Use of a transmembrane domain I minigene to disrupt dopamine D3 receptor quaternary structure

S. Marsango¹, G. Caltabiano², G. Milligan¹. ¹University of Glasgow, Glasgow, United Kingdom, ²Universidad Autonoma de Barcelona, Barcelona, Spain.

Introduction: The human dopamine D₃ receptor (hD₃R) is a class A G protein-coupled receptor. We reported that hD₃R forms dimers and oligomers, described likely quaternary arrangement of this receptor (1) and its regulation by the binding of certain antagonist ligands (2). In this study, we explore whether the oligomerization of hD₃R has functional significance.

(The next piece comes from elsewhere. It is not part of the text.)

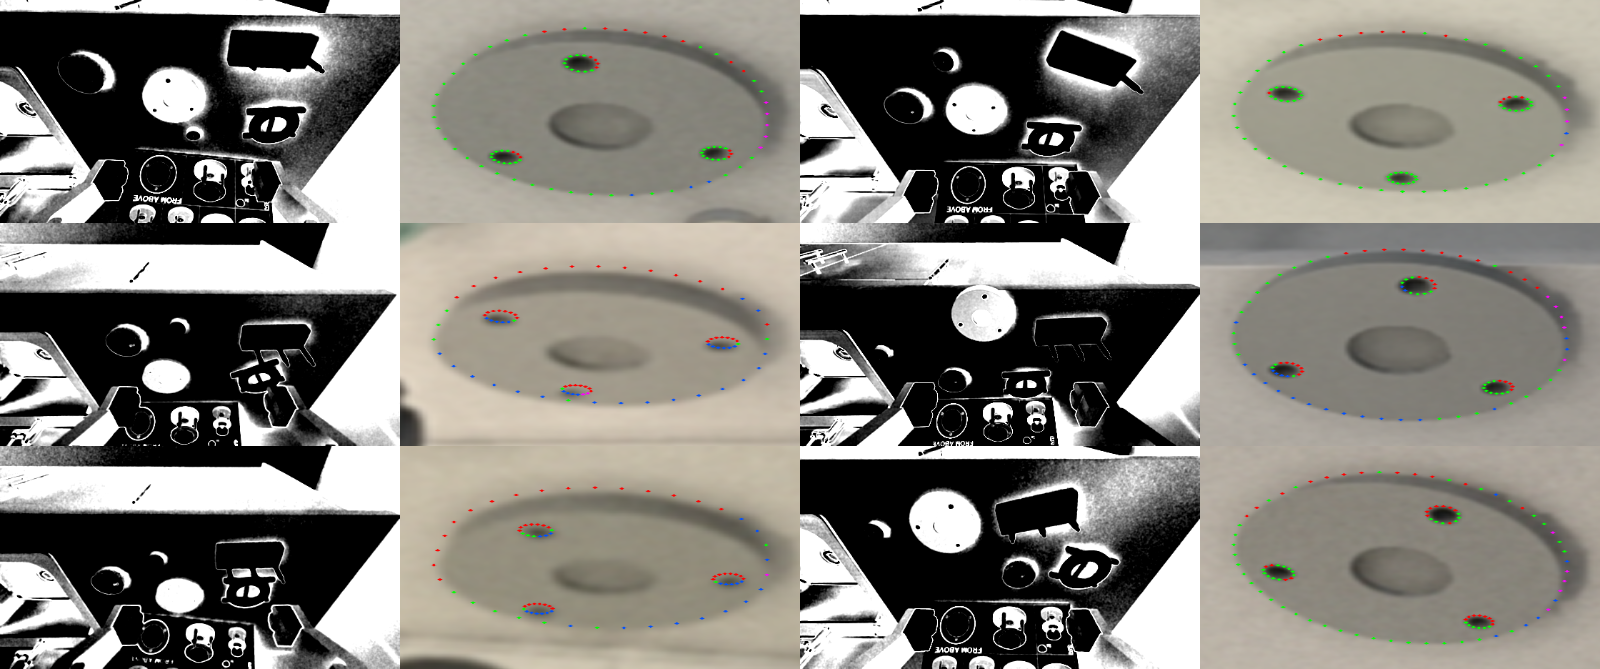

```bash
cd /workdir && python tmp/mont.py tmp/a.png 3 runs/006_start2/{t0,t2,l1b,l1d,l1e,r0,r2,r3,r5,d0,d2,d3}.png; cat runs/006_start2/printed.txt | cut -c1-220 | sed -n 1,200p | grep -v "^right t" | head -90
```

Method: We adopted a competitive inhibition strategy in which the receptor is co-expressed alongside a minigene encoding a single transmembrane domain (TM) from the same receptor (TMI in this study). Interaction of hD₃R with the TM minigene may limit or disrupt receptor-receptor interactions if the sequence of the minigene provides a receptor-receptor interaction interface.

Results: The hD₃R and the TMI minigene were modified at the N-terminus with SNAP-tag and HALO-tag, respectively and expressed transiently in Neuro2A cells. Labelling of cells with cell impermeant dyes SNAP-surface-549 and HALO-AlexaFluor-488 allowed the detection of both constructs at the cell surface. Subsequently, Homogenous Time Resolved-FRET (htrFRET) using Tag-lite technology was employed. Labelling of cells with a combination of HALO-Lumi4Tb and increasing concentrations of SNAP-Red followed by htrFRET analysis showed the presence of hD₃R-TMI minigene complexes at the cell surface. Neuro2A cells were then transiently transfected with varying amounts of VSV-SNAP-hD₃R, with or without a HA-HALO-TMI minigene construct and labelled with SNAP-Lumi4Tb and SNAP-Red. Fluorescence emission at 620 nm (reflecting cell surface expression of the receptor) and 665nm (reflecting protein-protein interaction) were then measured concurrently and correlated. This resulted in a linear relationship. However, the slope of the linear regression obtained in the presence of the TMI minigene was reduced substantially compared to that for hD₃R expressed alone (1.00±0.06 and 0.67±0.03^**, mean ± S.E, n=4,**, p<0.001; Student’s t test), indicative of reduced proximity between hD₃R monomers and hence alteration of receptor oligomer structure. Spatial Intensity Distribution Analysis studies on cells able to express both hD₃R-tagged with monomeric eGFP and the TMI minigene also generated data consistent with reduced dimeric/oligomeric forms of hD₃R in the presence of the TMI minigene. Regions of interest containing predominantly hD₃R dimers/oligomers were 38.4±5.9% and 11.1±3.2%^** (mean ± S.E, n=4, **, p<0.001; Student’s t test) in the absence and presence of TMI minigene, respectively.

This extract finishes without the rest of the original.